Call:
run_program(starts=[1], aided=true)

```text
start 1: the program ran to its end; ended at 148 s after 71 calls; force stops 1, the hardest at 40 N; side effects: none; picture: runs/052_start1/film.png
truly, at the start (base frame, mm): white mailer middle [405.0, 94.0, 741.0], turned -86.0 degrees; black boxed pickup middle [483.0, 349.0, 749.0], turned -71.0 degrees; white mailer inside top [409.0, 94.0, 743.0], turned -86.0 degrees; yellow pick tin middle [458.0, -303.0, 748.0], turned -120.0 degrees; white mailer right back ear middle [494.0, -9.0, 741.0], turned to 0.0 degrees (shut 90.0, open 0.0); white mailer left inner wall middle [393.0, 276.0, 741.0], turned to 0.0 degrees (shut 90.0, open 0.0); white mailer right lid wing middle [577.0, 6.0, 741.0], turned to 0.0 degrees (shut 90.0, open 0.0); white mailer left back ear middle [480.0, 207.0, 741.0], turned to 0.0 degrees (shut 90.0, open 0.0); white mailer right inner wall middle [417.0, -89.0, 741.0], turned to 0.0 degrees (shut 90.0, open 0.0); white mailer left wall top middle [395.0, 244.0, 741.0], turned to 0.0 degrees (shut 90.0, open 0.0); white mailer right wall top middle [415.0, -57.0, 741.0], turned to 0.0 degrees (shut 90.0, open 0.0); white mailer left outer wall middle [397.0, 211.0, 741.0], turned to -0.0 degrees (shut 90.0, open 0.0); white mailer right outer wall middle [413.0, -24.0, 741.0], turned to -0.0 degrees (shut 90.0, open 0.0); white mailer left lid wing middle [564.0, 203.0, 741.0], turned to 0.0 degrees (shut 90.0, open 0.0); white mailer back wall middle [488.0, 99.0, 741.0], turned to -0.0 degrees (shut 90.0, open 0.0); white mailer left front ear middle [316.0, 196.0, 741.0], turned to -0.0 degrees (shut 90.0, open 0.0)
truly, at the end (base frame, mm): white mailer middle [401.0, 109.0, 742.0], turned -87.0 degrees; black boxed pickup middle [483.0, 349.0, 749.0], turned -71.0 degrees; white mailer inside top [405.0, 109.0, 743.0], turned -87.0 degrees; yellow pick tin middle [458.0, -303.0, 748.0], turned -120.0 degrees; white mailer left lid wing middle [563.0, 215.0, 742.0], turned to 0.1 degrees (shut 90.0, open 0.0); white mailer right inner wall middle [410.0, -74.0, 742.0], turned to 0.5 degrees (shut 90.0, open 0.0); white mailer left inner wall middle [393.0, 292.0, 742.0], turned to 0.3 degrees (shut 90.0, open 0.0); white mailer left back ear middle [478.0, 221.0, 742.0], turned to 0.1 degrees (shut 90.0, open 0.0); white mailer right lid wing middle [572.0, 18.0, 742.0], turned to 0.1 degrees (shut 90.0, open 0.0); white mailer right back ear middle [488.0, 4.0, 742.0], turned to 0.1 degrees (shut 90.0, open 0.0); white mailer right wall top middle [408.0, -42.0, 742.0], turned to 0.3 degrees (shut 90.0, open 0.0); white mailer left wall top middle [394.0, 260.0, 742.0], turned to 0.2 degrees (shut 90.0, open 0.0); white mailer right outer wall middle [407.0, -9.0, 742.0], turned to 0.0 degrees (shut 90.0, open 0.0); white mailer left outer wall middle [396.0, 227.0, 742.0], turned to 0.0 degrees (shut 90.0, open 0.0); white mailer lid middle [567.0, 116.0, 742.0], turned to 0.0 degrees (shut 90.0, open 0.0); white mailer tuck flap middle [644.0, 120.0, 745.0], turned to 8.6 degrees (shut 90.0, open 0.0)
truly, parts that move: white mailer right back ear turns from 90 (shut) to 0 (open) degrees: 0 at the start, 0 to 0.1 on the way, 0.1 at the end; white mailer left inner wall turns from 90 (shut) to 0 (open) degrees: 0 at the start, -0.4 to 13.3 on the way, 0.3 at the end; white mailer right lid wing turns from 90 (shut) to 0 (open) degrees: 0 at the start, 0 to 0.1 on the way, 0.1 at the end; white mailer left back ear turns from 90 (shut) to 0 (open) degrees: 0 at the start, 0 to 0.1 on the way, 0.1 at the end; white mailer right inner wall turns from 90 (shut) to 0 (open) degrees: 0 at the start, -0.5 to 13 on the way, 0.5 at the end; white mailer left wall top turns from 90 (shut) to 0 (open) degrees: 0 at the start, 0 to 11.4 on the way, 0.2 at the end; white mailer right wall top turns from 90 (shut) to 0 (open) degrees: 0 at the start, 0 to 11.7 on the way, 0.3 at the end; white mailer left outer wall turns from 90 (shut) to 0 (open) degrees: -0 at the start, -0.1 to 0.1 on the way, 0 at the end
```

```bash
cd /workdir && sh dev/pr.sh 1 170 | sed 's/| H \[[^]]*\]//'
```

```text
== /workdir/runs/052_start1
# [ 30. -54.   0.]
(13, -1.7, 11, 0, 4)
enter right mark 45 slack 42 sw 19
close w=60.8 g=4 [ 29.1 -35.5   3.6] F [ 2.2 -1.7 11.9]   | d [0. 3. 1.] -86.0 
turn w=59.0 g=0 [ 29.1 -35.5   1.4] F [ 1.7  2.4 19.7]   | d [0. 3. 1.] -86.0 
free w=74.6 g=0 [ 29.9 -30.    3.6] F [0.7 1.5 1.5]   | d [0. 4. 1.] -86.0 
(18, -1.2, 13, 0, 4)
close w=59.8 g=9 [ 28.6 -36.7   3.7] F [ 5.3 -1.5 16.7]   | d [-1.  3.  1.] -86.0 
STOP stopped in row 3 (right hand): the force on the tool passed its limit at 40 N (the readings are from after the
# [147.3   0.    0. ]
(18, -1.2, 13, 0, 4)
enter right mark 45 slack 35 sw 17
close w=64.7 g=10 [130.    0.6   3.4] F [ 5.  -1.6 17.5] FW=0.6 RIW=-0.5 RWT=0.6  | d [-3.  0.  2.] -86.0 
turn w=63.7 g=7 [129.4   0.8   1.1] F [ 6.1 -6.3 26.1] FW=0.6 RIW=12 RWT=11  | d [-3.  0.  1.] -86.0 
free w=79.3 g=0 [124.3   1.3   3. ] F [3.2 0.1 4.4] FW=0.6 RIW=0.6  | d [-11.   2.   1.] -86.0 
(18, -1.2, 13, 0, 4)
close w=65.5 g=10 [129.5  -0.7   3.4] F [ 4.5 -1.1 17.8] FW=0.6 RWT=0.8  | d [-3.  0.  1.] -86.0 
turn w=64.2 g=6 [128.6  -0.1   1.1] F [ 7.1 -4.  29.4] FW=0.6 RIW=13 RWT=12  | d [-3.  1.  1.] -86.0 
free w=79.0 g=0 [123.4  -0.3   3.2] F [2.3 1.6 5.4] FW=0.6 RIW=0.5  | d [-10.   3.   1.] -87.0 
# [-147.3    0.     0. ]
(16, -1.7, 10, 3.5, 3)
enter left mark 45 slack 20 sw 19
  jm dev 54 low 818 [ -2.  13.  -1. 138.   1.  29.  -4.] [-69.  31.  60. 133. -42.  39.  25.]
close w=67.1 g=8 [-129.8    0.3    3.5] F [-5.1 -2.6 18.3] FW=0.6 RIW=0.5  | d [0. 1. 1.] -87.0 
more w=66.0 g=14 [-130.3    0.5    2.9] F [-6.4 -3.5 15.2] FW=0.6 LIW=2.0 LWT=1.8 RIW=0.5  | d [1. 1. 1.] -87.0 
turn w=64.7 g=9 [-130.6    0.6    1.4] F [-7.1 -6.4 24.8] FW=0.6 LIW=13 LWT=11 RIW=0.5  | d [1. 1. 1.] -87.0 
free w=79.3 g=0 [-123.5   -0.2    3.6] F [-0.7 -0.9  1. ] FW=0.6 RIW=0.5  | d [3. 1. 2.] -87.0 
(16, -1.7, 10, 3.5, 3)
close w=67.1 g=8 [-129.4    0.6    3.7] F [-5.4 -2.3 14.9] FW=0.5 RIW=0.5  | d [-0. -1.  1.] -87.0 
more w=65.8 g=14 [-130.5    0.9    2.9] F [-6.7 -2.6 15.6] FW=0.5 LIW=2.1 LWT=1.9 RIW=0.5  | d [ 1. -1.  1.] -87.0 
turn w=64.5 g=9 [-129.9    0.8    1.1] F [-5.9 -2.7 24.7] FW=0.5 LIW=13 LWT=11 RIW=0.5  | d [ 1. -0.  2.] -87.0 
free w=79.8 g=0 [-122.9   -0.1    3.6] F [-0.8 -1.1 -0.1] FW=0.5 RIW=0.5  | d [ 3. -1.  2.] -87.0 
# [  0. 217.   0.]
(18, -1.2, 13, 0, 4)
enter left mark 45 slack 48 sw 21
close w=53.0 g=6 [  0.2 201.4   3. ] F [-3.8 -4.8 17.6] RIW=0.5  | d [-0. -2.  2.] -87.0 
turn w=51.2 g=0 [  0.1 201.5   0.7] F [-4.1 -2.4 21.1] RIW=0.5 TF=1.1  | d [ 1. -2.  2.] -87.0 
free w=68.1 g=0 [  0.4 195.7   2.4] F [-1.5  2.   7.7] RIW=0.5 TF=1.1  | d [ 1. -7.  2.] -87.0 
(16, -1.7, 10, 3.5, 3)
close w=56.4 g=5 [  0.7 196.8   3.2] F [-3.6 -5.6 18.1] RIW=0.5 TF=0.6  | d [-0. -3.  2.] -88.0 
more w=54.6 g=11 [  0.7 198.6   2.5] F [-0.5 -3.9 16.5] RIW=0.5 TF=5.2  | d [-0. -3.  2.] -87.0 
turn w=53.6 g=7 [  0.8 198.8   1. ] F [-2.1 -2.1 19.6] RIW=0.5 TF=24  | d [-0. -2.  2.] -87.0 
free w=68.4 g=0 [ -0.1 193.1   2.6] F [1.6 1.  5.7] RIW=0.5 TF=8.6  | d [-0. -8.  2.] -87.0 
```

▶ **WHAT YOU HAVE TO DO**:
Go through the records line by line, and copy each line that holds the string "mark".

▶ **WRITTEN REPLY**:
enter right mark 45 slack 42 sw 19
enter right mark 45 slack 35 sw 17
enter left mark 45 slack 20 sw 19
enter left mark 45 slack 48 sw 21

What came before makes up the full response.